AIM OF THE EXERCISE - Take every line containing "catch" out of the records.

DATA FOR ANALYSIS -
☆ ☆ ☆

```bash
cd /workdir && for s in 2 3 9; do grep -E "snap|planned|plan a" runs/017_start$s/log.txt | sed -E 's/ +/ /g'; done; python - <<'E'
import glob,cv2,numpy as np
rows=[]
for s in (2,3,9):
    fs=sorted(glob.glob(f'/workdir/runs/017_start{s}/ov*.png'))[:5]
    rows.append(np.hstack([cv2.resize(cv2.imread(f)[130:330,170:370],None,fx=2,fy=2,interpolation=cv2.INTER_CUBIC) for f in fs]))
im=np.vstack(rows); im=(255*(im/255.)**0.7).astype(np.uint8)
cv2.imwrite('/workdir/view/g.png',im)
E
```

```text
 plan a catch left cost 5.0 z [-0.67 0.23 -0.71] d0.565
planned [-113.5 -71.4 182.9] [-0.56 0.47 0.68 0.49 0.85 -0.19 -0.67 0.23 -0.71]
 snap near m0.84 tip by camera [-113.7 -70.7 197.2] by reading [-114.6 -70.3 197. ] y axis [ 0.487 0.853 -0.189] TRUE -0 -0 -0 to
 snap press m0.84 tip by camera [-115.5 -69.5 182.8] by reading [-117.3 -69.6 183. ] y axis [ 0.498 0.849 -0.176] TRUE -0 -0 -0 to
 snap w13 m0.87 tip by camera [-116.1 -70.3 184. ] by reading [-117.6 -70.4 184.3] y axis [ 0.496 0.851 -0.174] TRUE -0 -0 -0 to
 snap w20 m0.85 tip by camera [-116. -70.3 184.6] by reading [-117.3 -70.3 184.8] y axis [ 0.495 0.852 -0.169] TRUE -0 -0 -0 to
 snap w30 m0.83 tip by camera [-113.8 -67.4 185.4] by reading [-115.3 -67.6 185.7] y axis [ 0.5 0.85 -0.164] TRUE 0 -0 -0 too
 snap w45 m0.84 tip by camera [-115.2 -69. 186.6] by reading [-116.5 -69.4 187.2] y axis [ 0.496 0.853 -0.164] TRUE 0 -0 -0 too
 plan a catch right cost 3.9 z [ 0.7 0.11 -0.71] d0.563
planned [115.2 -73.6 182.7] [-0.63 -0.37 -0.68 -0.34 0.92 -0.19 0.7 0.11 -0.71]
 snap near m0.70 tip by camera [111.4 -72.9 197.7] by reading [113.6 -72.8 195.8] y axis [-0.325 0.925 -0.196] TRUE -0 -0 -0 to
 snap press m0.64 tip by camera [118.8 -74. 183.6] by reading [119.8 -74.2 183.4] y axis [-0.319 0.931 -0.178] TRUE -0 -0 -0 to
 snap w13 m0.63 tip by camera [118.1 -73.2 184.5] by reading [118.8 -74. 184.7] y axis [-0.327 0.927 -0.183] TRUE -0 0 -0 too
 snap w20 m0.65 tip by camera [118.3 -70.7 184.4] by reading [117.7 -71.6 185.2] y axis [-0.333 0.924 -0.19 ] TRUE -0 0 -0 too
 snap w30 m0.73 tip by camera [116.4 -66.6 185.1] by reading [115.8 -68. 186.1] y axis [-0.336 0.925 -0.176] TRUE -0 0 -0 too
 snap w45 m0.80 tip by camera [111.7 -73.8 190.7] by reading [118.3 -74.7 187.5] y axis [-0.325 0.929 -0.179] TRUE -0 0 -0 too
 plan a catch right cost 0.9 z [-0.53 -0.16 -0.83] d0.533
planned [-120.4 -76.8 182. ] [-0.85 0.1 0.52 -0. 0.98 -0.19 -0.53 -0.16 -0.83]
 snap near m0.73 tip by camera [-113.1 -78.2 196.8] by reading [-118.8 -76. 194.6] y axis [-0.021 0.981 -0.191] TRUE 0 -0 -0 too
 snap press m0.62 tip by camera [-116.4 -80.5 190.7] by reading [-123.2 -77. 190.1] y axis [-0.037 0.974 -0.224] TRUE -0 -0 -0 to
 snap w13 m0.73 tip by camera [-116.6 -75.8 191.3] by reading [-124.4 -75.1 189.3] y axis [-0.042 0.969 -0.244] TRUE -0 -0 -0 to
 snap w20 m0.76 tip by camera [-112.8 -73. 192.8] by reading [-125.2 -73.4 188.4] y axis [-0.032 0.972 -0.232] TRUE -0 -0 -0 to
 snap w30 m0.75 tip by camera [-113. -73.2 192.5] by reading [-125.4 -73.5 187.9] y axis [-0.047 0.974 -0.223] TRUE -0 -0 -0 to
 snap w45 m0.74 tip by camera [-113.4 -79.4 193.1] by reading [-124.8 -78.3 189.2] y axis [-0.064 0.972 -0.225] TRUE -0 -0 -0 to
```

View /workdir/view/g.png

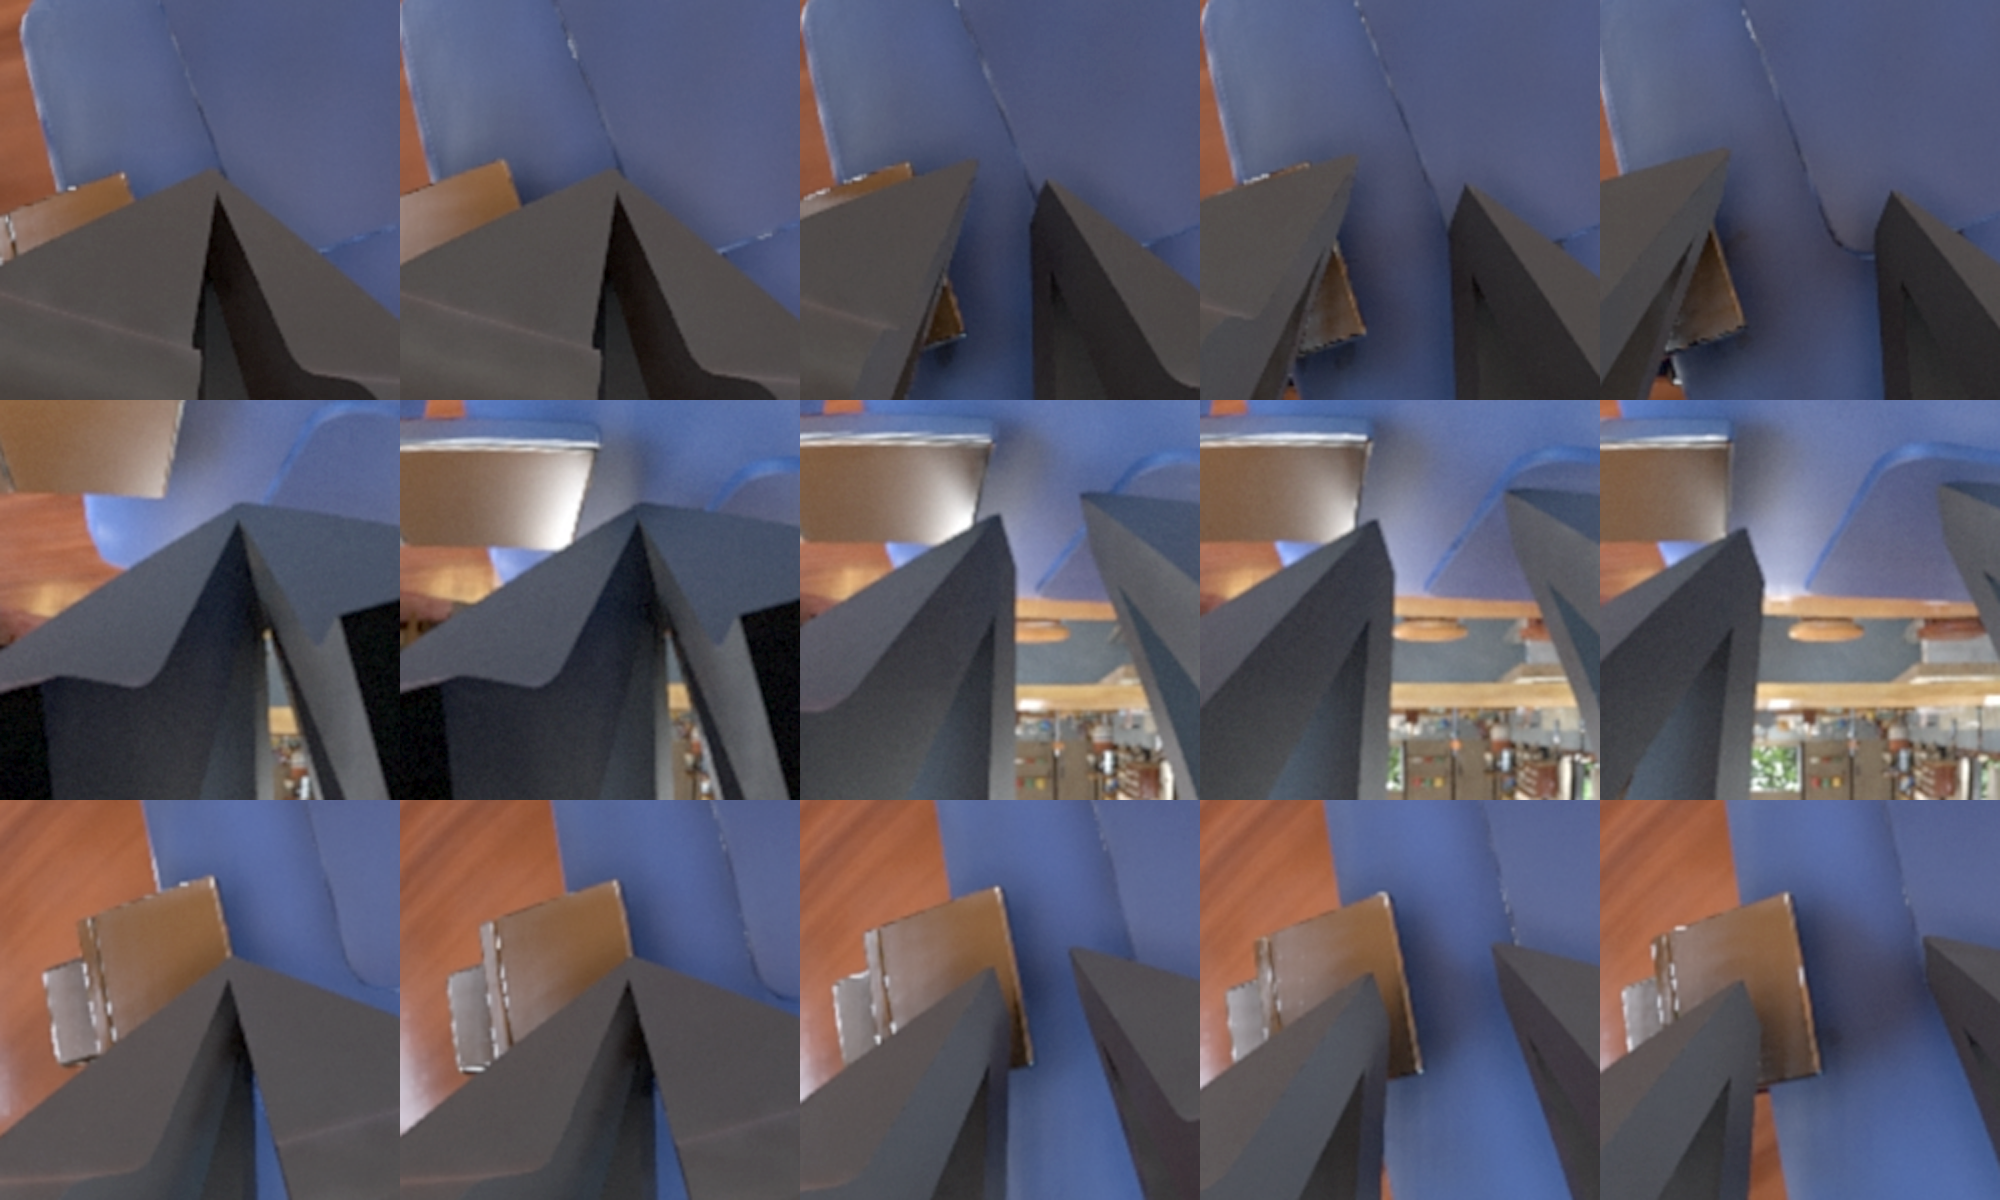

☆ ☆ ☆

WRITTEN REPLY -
 plan a catch left cost 5.0 z [-0.67 0.23 -0.71] d0.565
 plan a catch right cost 3.9 z [ 0.7 0.11 -0.71] d0.563
 plan a catch right cost 0.9 z [-0.53 -0.16 -0.83] d0.533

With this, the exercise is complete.